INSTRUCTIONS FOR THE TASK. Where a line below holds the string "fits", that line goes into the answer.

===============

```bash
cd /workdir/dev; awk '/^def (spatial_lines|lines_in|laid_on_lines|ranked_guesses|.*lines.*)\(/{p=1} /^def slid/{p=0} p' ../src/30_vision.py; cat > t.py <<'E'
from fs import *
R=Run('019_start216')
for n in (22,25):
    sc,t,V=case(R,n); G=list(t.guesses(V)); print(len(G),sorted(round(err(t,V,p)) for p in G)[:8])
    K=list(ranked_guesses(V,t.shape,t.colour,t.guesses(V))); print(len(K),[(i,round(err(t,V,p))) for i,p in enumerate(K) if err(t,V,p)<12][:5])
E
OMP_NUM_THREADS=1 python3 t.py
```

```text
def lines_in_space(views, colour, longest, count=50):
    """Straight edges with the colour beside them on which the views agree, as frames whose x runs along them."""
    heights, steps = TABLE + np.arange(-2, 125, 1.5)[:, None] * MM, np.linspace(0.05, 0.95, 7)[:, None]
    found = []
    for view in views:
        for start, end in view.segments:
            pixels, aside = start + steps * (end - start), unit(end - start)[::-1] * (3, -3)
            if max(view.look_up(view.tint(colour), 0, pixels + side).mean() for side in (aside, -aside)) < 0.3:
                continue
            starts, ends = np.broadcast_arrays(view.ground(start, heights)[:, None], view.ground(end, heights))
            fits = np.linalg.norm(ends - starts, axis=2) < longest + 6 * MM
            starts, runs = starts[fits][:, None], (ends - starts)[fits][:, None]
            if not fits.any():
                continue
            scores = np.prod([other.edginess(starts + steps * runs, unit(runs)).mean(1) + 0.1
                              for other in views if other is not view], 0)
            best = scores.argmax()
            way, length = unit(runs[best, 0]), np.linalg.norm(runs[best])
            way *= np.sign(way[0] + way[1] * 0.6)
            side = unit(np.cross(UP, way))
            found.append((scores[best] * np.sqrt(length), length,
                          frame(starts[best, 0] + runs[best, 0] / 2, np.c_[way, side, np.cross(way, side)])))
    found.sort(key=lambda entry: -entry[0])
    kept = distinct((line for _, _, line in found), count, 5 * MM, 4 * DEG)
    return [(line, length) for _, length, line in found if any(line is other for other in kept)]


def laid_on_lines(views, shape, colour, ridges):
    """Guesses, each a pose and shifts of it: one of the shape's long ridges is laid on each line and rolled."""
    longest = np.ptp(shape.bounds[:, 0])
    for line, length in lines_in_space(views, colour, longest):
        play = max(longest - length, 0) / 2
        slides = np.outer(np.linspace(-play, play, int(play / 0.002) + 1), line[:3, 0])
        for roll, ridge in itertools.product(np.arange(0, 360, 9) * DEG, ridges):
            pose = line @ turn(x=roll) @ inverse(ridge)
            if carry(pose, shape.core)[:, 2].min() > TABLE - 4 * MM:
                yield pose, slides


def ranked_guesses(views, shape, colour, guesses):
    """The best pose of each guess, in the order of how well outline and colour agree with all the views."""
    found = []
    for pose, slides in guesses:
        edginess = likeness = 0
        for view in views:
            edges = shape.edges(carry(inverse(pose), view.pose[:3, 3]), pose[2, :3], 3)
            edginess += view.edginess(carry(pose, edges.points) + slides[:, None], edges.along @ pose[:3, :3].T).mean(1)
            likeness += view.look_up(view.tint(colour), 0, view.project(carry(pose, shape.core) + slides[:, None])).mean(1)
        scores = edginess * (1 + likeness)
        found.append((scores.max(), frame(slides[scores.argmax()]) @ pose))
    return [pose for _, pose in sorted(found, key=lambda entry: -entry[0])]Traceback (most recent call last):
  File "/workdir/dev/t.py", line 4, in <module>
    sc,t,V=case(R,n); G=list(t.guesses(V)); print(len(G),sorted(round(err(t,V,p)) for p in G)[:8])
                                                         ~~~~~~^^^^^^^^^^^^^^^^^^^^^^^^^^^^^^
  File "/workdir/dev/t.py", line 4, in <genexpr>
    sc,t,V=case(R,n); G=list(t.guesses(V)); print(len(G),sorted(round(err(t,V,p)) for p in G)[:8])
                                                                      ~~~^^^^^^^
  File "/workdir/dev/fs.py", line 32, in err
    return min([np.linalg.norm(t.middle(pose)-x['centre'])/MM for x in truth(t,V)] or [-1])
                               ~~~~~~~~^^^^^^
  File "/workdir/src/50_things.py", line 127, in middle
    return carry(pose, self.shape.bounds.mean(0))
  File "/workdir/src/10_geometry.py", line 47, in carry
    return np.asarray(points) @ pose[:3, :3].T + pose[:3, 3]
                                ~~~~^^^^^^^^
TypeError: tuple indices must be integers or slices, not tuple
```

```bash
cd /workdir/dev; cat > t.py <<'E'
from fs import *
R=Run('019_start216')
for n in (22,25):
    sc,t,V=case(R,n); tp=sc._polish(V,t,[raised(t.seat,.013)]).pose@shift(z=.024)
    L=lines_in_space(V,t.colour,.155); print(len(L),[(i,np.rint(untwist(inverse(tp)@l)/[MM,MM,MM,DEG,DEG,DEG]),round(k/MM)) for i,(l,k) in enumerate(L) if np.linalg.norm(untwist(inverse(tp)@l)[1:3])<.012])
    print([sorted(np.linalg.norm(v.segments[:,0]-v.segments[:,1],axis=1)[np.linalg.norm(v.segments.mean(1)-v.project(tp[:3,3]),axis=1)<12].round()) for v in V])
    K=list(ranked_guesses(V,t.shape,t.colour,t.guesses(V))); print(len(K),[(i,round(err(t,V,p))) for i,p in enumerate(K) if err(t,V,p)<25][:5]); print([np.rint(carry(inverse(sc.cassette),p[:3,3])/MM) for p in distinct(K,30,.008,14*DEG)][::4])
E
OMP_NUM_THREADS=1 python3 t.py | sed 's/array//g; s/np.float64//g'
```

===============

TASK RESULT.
            fits = np.linalg.norm(ends - starts, axis=2) < longest + 6 * MM
            starts, runs = starts[fits][:, None], (ends - starts)[fits][:, None]
            if not fits.any():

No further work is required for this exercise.